• Forgiveness

Getting Forgiveness Going

May 15, 2015

For many couples in distress, in addition to struggling with communication or trust issues, another major problem is that there is a lack of willingness to forgive. In this case, I am not suggesting that you should forgive the most egregious deeds (e.g. abuse, cheating, etc.). Rather I am suggesting that if you choose to stay with a partner, you must be open to the act of forgiveness for the benefit of yourself in the relationship. When working with couples, we often say that the client is the relationship, not any individual member in it. This does not mean we don’t care about each partner, but it is meant to say that the process is not about choosing sides, and when we intervene, it is on behalf of the relationship.

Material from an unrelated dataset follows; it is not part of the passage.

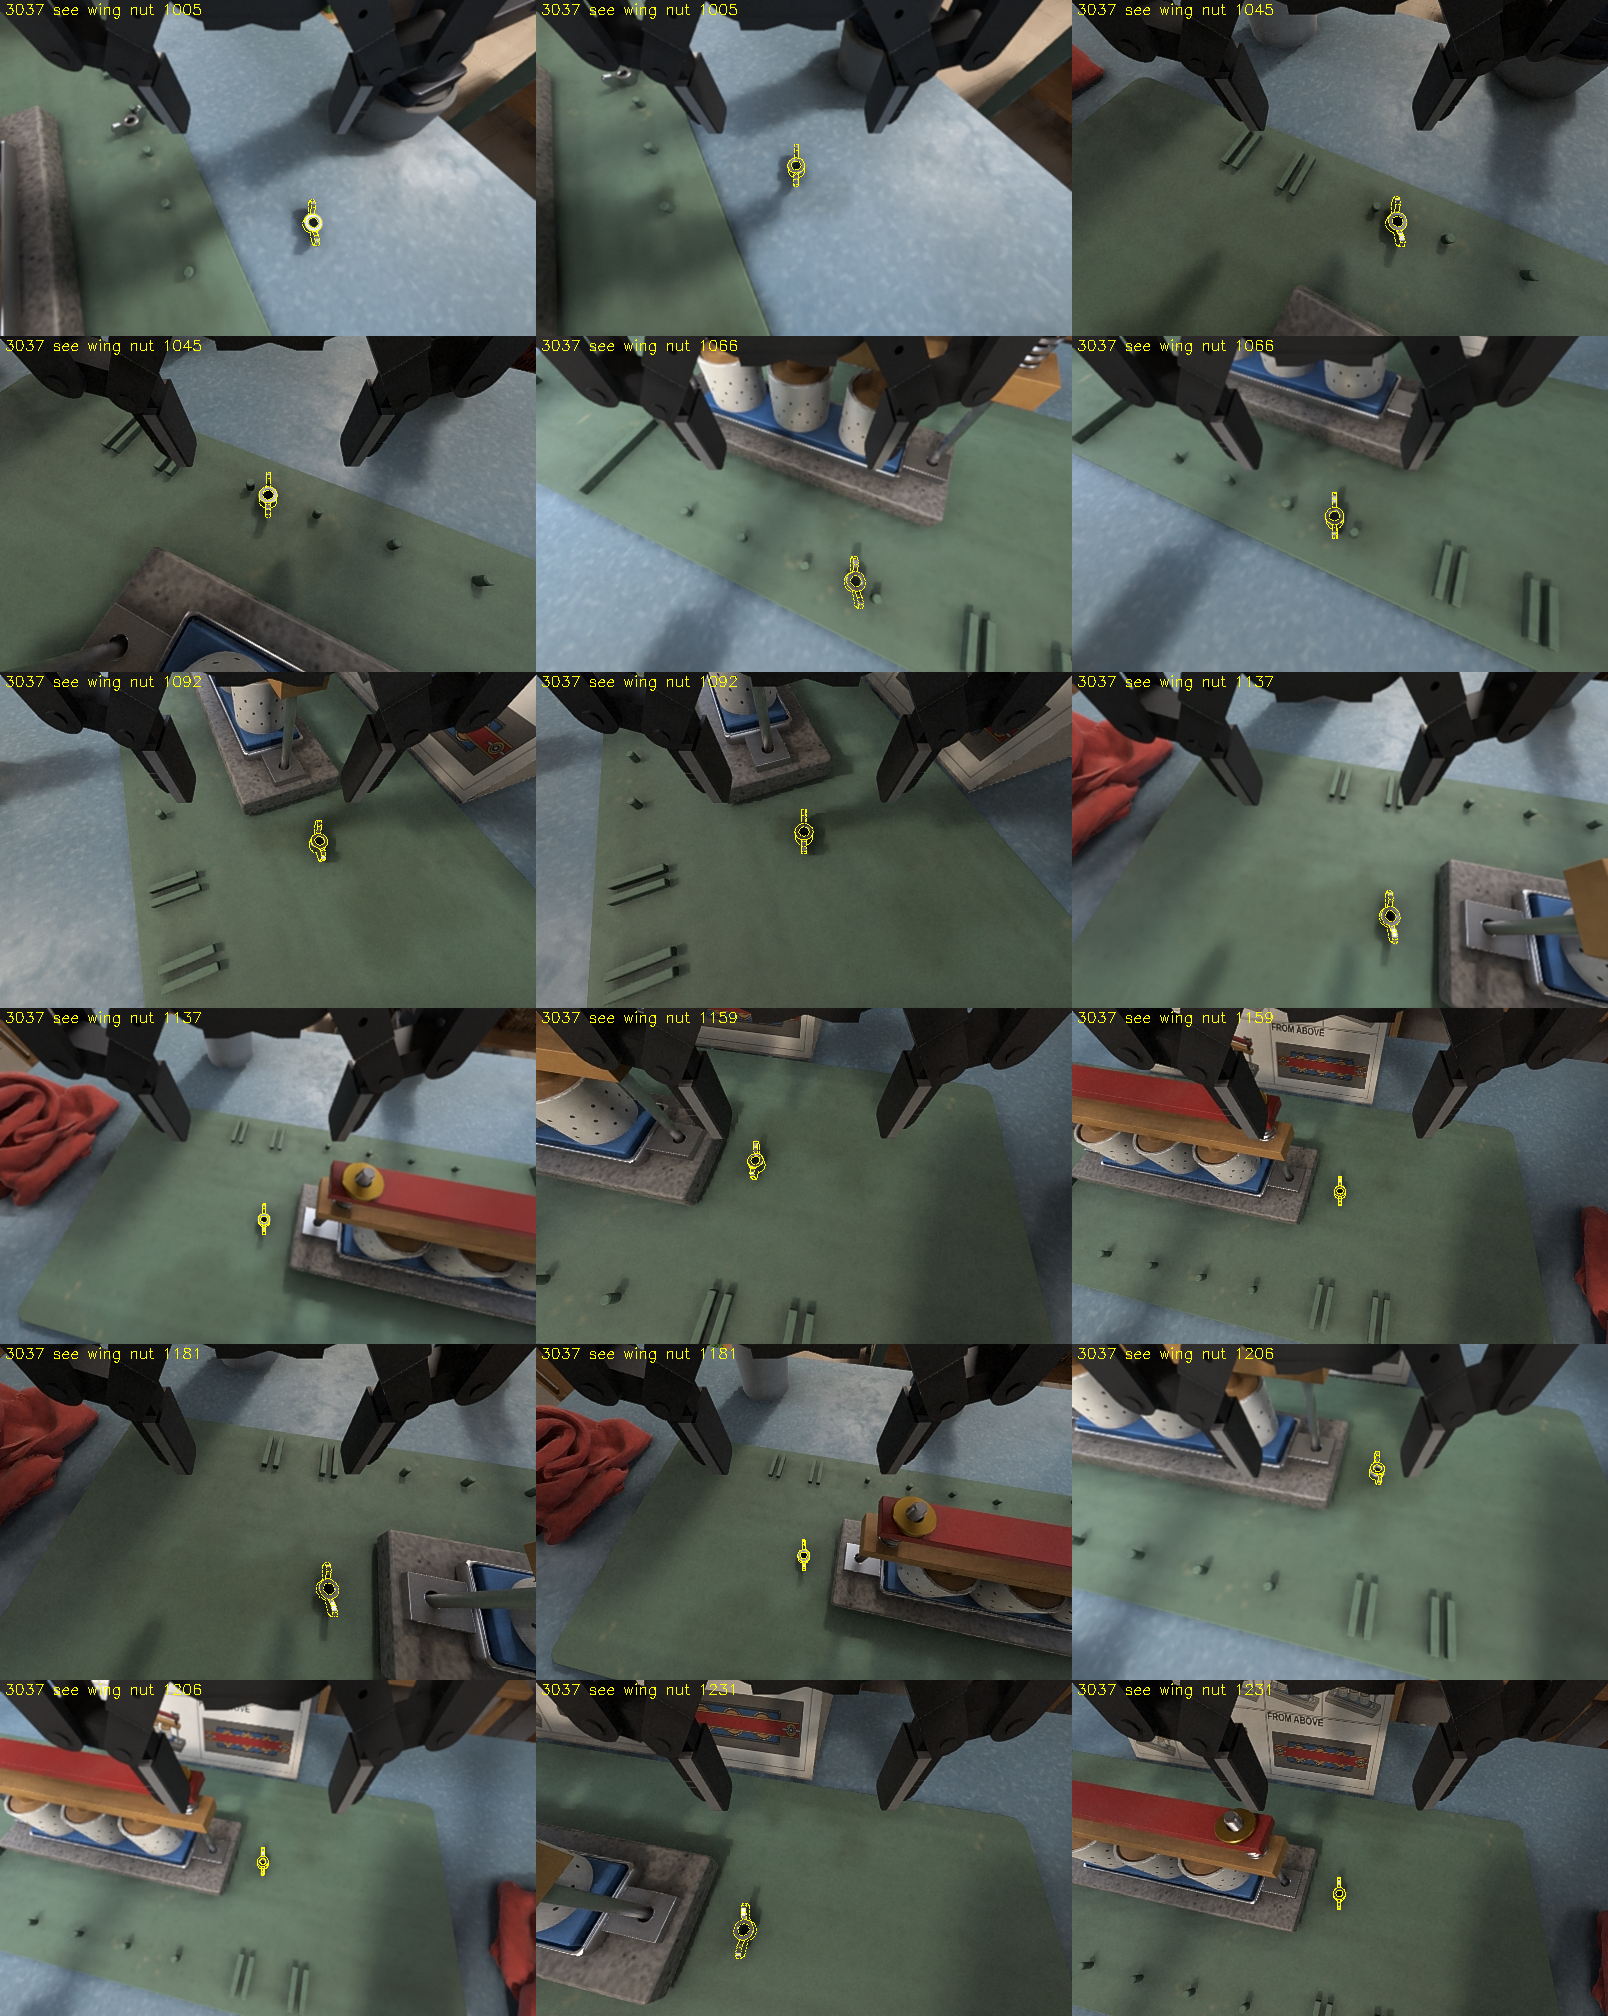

Forgiveness is a series of acts, which requires us to reconcile our natural need for self-preservation with our human need for companionship. A lack of forgiveness is toxic to any relationship because issues linger and can build up until they are unbearable and they explode and the grudge developed for being wronged stands in the way to further developing the relationship. Slights and other feelings of being treated poorly are not settled, but are just left for another day to bubble up again.

The following are some things to ponder and tips to consider when attempting to forgive and to nurture the relationship:

  • What makes it so hard to forgive?

Generally your partner has hit a deeply sore spot, and the wound is so intense, you feel overwhelmed, vulnerable, angry, and not in a position to respond positively. It is crucial that you think about what the underlying pain is, which makes it difficult to forgive your partner. This may be a concern, which has affected you for years, but has resurfaced with a vengeance in your current relationship.

  • How do you forgive?

Once you have identified the primary issue, it is now time to reconnect with your partner and speak your experience and share your vulnerability. Find a way to communicate the vulnerability to the partner without the blame. Reestablishing the trust, the belief that you can be safe starts with at least one of you taking a leap of faith and the other partner meeting in your leap. True forgiveness let’s go and moves forward in the relationship. Forgiveness is a process. It is not one act. It is a process and a series of acts. Typically, you also must forgive yourself for any part you feel that played in the situation.

  • Forgiveness is a normal part of engagement in your relationship.

Constant arguments, slights and grudge holding can create an ever-expanding rift in your relationship. However, if partners are committed to building a healthy relationship, and there are no other major concerns (e.g. infidelity, abuse, etc.), then you should position forgiveness as something that is protective to the relationship, so you can operate in a safe space and develop the partnership you want.